Wage and hour litigation continues to be the most frequently filed type of employment litigation, and related retaliation claims are increasing.  Many employee handbooks do not address who employees should contact with any concerns regarding their hours and pay, leaving employers vulnerable to the argument that the employee did not have an avenue to resolve complaints.  In addition, handbooks should include a provision that states employees who come forward with complaints about their hours or pay will not be retaliated against.  While this provision can be found in almost every policy prohibiting discrimination and sexual harassment, it is often forgotten in the context of complaints regarding wages.

  1. Workplace Safety and Health Policies

The COVID-19 pandemic pushed the U.S. Occupational Safety and Health Administration (“OSHA”) into the spotlight, and workplace safety and health will be a continued priority of President Biden’s administration.  In fact, on January 13, 2022, U.S. Secretary of Labor Marty Walsh stated, “OSHA will do everything in its existing authority to hold businesses accountable for protecting workers, including under the COVID-19 National Emphasis Program and General Duty Clause.”  OSHA is also pursuing a permanent standard for the healthcare industry to protect workers from COVID-19 hazards and is considering broader infectious disease rulemaking.  The agency has launched a COVID-19 focused inspection initiative limited to certain healthcare facilities that will cover the three-month period from March 9, 2022 to June 9, 2022.  To date, OSHA has fined employers over $4,034,288 through COVID-related citations.  Therefore, all employers may want to appropriately address workplace safety and health in their handbooks and in more detailed procedures that may be best kept separately from the handbook. 

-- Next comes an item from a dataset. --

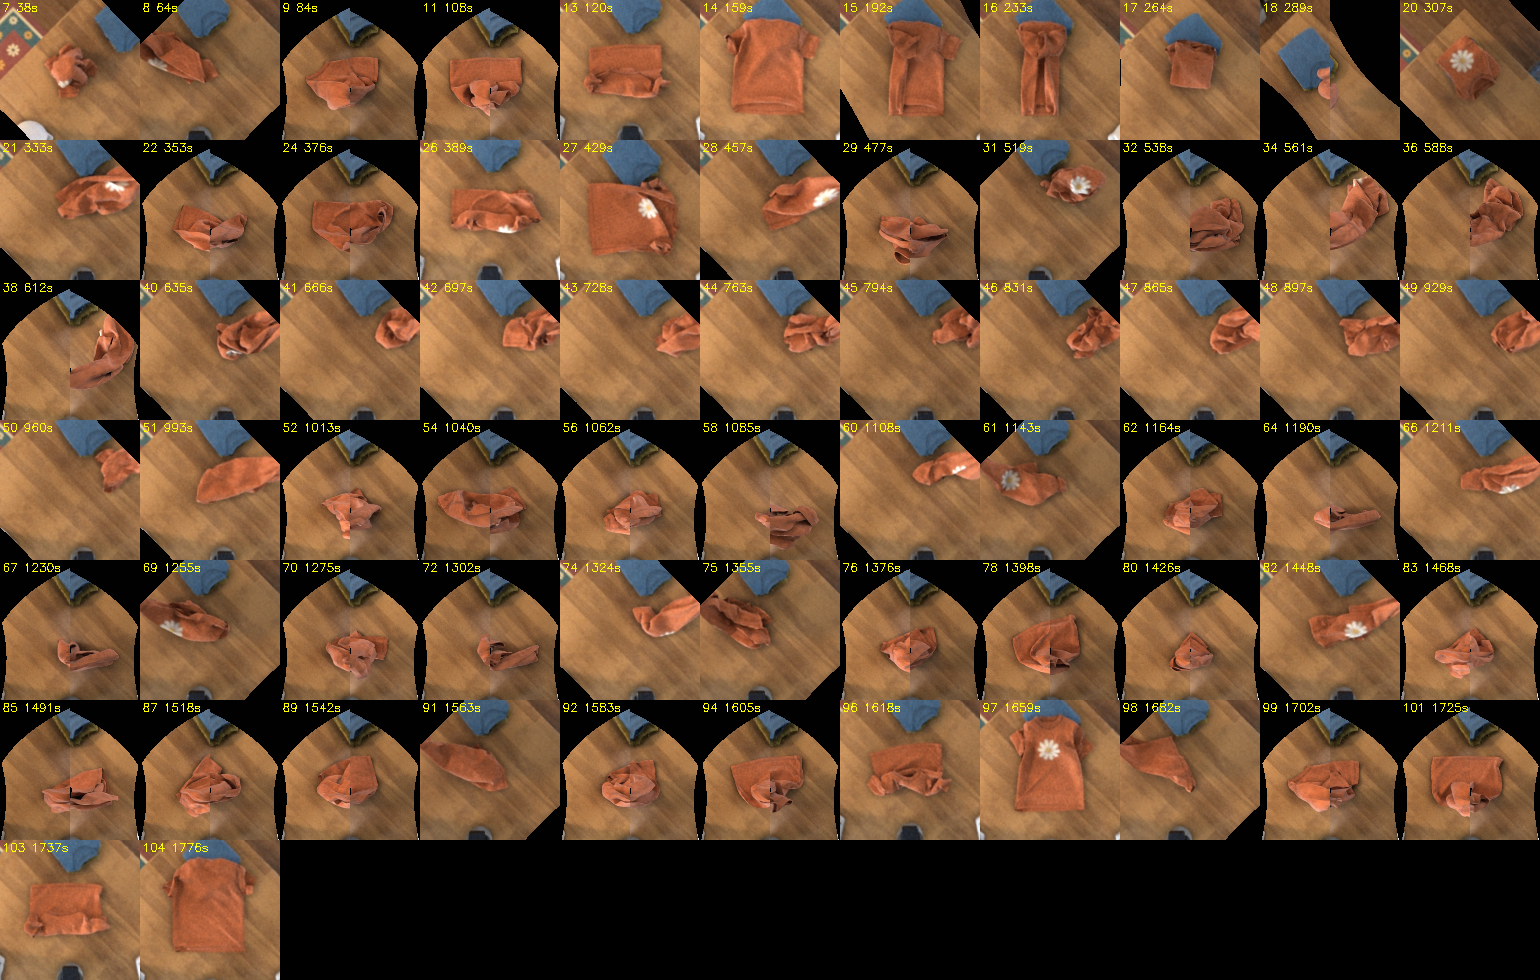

A handbook safety and health policy should not take the place of separate safety manuals or detailed procedures.  Instead, the handbook policy could include more general information regarding: the responsibility of every employee to work safely, follow all safety and health procedures applicable to their jobs (and how to access them), to report any potential safety and health hazards in the workplace, and to report any work-related accidents, injuries, and illnesses as soon as reasonably possible.  The handbook policy might also include a clear reporting procedure and a provision that states employees will not be retaliated against for making such reports.  Because of the rapidly evolving guidance and legislation regarding COVID, employers may want to keep COVID-related policies and procedures separate from the handbook.  This would eliminate the need to update the handbook each time COVID policies change, which may be an administrative burden for some employers.

  1. NLRB and Handbook Policies

Now that Democrats once again have a majority on the National Labor Relations Board (“NLRB”), it will come as no surprise that they may seek to roll back current Trump-era Board policies and return to policies that favor employees and labor unions.  We can reasonably expect the pendulum to swing back toward the Obama administration practice of issuing decisions scrutinizing handbook policies under the National Labor Relations Act (“NLRA”).  Thus, employers should watch out for any NLRB decisions on this issue and review handbook polices, including social media/IT, dress code, conflict of interest confidentiality, and related policies, to ensure compliance.

  1. Contractual Issues to Consider

Including a disclaimer at the beginning of the handbook expressly stating it does not constitute a contract and reiterating the at-will nature of the employment relationship can be an important tool in defending claims.  Similarly, contracts and other legally binding agreements should not be added to the handbook.  This includes non-compete, non-solicitation, and non-disclosure clauses as well as arbitration agreements and other releases of liability, which should be kept separate from the handbook to ensure enforceability and avoid the entire handbook being construed as a contract.